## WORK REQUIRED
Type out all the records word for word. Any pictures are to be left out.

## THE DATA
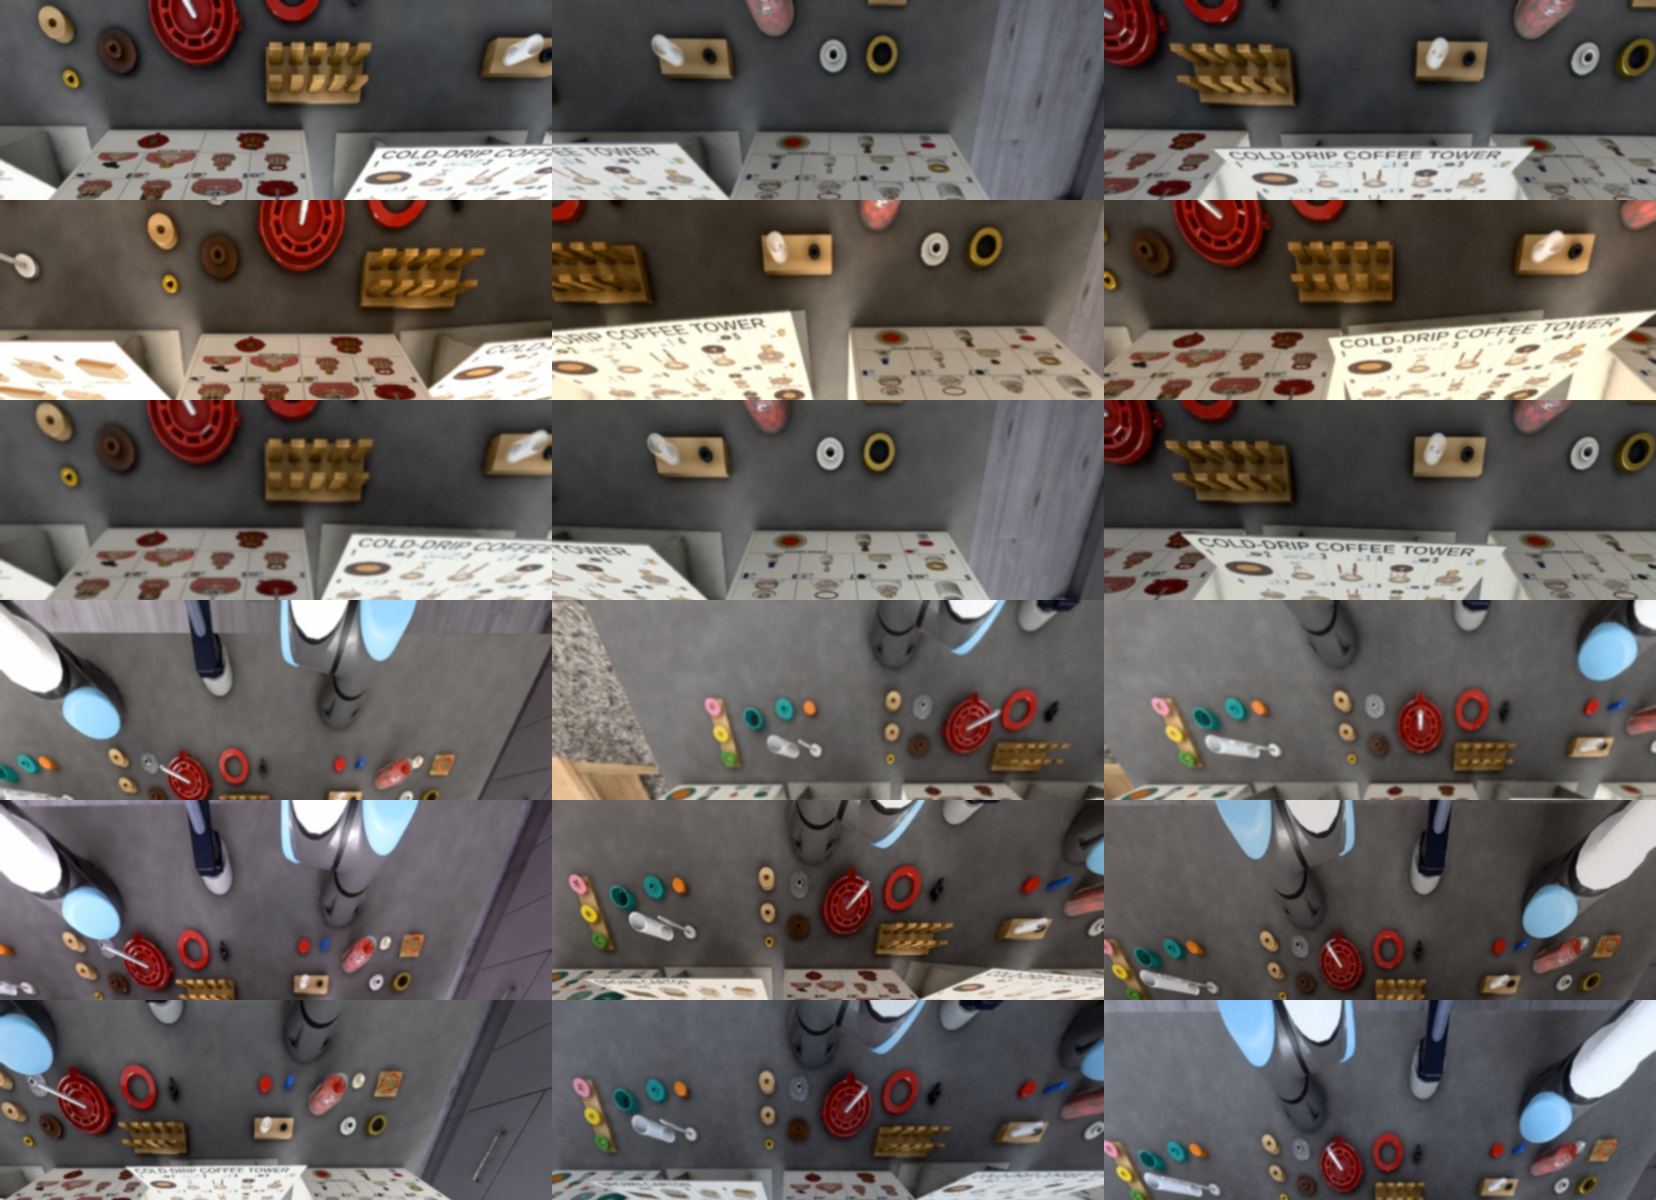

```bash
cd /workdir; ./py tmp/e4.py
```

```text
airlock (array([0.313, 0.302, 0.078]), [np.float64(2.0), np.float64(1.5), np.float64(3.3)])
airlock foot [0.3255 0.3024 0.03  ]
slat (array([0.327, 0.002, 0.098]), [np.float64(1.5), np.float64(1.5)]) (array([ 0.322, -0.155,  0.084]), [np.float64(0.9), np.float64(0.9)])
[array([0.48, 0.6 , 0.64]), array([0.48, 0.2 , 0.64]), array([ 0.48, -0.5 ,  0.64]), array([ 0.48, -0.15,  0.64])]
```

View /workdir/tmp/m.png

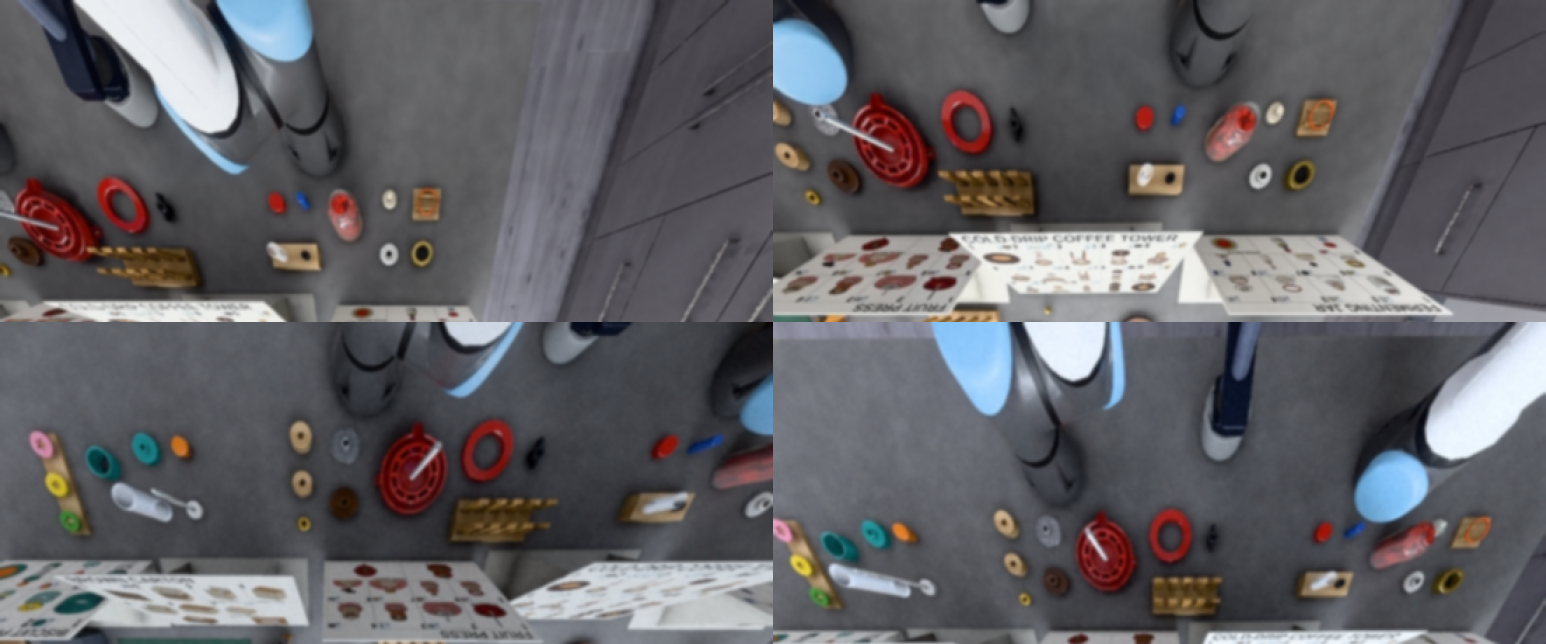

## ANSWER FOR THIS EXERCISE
```bash
cd /workdir; ./py tmp/e4.py
```

```text
airlock (array([0.313, 0.302, 0.078]), [np.float64(2.0), np.float64(1.5), np.float64(3.3)])
airlock foot [0.3255 0.3024 0.03  ]
slat (array([0.327, 0.002, 0.098]), [np.float64(1.5), np.float64(1.5)]) (array([ 0.322, -0.155,  0.084]), [np.float64(0.9), np.float64(0.9)])
[array([0.48, 0.6 , 0.64]), array([0.48, 0.2 , 0.64]), array([ 0.48, -0.5 ,  0.64]), array([ 0.48, -0.15,  0.64])]
```

View /workdir/tmp/m.png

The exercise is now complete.